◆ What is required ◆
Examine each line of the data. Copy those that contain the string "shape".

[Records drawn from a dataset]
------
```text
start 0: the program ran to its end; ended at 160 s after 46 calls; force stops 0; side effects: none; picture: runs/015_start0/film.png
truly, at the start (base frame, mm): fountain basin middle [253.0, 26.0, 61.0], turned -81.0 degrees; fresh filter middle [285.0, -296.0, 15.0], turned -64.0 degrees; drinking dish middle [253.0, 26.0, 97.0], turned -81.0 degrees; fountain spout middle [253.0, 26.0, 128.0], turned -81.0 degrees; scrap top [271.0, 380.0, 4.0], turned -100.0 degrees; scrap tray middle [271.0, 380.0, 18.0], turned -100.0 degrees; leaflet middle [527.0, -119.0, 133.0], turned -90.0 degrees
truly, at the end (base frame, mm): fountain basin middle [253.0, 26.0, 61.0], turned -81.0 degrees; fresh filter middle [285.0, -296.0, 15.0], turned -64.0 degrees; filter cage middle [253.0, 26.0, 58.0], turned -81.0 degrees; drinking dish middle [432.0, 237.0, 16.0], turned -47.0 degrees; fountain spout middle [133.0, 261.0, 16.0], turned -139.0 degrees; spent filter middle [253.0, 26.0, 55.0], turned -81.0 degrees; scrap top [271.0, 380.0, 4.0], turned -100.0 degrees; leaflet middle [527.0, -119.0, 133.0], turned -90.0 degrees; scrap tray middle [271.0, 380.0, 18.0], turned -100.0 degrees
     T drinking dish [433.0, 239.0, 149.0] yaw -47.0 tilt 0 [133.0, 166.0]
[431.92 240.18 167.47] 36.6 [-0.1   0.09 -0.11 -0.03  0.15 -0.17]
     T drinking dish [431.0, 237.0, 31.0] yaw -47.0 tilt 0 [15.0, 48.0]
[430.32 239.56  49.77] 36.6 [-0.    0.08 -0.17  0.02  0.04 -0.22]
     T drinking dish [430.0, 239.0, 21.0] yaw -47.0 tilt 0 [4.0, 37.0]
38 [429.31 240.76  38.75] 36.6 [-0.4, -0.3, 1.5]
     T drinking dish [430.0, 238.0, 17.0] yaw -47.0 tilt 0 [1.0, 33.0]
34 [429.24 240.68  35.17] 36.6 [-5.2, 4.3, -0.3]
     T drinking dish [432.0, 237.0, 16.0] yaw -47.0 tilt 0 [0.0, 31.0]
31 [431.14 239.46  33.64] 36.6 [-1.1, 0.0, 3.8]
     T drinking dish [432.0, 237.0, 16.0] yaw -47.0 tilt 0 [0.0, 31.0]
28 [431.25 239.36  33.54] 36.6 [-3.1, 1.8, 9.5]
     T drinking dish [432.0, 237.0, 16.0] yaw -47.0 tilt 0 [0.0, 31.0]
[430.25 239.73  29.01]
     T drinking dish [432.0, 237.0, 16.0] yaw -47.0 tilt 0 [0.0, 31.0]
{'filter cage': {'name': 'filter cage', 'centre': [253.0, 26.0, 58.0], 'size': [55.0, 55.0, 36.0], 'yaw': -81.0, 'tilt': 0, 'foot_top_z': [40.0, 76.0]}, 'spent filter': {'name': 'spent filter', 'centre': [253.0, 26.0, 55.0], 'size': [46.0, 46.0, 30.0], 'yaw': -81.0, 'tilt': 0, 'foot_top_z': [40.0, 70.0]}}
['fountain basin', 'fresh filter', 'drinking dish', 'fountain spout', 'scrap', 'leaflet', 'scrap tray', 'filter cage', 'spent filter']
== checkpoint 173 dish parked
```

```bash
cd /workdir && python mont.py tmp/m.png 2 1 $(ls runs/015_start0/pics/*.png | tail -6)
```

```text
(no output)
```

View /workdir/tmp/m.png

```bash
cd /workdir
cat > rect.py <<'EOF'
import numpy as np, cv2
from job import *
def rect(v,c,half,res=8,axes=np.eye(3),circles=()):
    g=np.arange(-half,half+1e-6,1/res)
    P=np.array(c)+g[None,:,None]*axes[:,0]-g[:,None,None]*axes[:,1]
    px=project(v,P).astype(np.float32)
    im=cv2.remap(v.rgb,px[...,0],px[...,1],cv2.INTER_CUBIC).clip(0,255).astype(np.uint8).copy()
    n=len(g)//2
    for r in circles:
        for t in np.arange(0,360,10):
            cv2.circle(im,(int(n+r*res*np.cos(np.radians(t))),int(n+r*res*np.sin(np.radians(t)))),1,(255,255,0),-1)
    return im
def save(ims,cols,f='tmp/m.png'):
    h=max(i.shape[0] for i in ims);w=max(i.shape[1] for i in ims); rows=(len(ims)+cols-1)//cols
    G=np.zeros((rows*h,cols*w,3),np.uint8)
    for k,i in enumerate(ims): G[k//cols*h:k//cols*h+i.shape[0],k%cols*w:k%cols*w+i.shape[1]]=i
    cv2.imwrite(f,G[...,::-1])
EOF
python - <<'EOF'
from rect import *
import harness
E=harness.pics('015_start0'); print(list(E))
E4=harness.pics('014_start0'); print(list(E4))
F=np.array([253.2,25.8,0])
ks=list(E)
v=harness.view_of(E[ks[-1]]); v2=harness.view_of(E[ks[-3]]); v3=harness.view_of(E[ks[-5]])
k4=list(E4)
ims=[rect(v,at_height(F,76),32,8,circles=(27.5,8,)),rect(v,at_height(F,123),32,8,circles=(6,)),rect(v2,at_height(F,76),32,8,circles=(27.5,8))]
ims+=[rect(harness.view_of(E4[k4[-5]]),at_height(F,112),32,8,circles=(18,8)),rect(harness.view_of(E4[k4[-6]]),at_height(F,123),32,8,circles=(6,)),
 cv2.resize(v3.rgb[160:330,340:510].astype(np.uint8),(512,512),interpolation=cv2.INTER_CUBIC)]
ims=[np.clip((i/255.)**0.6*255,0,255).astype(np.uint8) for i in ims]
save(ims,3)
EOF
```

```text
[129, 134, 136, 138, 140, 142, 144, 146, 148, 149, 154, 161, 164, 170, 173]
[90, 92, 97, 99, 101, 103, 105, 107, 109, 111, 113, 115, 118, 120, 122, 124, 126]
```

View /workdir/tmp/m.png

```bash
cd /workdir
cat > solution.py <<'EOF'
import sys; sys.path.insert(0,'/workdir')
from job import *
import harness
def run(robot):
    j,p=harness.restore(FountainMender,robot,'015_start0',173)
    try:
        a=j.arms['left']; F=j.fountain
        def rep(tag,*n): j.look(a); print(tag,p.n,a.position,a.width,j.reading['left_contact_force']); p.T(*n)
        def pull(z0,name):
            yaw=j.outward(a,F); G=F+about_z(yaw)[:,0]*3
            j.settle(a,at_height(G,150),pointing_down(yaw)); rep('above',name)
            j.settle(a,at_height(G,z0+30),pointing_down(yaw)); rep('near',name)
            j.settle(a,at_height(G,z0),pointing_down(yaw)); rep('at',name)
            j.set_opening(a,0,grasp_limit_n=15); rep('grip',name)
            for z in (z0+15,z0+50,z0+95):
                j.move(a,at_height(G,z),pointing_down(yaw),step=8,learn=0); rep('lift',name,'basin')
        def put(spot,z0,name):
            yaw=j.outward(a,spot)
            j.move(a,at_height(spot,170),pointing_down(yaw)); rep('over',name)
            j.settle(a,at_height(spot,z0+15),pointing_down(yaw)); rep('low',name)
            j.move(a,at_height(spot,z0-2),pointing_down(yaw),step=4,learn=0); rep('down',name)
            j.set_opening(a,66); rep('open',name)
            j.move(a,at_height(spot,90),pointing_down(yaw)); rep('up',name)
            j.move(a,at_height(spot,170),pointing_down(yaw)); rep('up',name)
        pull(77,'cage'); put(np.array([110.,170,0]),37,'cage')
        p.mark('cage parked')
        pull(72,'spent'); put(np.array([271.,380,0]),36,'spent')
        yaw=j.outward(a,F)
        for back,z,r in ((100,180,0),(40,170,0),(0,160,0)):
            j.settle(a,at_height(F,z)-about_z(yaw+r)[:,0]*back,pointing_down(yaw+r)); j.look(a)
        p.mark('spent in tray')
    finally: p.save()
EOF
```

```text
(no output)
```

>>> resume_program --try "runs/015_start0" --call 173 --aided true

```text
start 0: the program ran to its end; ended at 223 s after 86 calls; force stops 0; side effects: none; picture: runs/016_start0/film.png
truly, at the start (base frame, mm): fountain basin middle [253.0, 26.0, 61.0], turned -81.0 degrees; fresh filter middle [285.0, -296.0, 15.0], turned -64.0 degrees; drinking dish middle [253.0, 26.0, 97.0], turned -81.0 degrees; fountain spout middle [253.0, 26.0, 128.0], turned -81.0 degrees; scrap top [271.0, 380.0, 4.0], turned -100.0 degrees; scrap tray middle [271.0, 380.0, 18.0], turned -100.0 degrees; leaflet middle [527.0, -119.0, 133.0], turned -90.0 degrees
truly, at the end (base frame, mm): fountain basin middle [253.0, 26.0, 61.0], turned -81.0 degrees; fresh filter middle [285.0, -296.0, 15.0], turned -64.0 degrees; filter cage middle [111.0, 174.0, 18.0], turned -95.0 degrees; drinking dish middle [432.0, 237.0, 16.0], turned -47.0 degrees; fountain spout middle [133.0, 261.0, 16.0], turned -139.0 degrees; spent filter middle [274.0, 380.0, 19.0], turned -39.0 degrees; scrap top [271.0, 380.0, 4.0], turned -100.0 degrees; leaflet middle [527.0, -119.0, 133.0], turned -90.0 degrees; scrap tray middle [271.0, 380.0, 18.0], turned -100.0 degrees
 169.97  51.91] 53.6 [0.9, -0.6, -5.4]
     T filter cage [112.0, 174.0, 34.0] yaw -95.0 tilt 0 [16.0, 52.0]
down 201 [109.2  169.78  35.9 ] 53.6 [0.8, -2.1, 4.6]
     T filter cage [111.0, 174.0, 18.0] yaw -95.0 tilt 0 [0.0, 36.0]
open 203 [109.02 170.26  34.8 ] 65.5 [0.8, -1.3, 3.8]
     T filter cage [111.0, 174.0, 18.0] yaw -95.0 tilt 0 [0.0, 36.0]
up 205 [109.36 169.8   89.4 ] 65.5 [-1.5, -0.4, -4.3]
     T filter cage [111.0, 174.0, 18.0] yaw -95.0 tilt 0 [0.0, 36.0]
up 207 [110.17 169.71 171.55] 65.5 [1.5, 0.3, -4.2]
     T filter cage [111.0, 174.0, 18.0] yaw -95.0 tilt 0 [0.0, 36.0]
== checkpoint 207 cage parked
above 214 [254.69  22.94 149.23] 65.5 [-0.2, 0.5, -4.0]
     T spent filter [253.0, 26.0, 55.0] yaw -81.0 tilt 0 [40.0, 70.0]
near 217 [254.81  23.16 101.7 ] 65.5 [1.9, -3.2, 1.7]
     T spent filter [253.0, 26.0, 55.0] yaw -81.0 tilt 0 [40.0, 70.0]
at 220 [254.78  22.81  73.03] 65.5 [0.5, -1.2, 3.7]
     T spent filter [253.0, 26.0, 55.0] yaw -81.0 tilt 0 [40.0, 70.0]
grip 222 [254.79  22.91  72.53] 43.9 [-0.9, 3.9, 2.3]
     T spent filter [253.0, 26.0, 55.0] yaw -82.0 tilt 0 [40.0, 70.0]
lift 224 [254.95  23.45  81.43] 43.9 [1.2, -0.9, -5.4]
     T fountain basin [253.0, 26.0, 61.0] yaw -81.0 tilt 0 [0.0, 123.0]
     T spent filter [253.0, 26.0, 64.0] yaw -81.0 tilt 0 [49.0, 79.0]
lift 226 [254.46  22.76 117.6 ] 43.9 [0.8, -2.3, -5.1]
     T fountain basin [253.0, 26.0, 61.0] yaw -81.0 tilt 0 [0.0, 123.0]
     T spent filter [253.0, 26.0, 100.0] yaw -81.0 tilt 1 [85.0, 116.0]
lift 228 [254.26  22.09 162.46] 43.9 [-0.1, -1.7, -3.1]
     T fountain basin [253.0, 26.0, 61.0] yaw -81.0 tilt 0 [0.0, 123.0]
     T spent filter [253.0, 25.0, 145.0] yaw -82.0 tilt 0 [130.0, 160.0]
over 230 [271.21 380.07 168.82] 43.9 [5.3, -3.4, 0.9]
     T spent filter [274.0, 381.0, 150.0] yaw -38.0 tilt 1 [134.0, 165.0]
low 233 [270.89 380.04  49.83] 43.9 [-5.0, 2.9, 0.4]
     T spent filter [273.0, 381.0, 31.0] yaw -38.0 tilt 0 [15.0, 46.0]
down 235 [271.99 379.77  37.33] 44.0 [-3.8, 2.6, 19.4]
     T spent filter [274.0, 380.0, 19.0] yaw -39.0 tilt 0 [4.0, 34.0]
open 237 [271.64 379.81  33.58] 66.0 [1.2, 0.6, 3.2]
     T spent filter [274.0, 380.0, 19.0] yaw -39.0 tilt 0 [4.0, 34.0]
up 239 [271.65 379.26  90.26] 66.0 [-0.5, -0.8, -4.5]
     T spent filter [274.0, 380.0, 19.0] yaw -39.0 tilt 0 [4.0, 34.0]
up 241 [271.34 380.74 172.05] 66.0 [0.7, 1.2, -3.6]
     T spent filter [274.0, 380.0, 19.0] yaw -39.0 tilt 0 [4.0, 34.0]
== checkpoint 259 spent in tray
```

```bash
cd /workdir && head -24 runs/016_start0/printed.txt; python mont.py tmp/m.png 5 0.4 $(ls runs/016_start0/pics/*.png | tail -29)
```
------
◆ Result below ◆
    h=max(i.shape[0] for i in ims);w=max(i.shape[1] for i in ims); rows=(len(ims)+cols-1)//cols
    for k,i in enumerate(ims): G[k//cols*h:k//cols*h+i.shape[0],k%cols*w:k%cols*w+i.shape[1]]=i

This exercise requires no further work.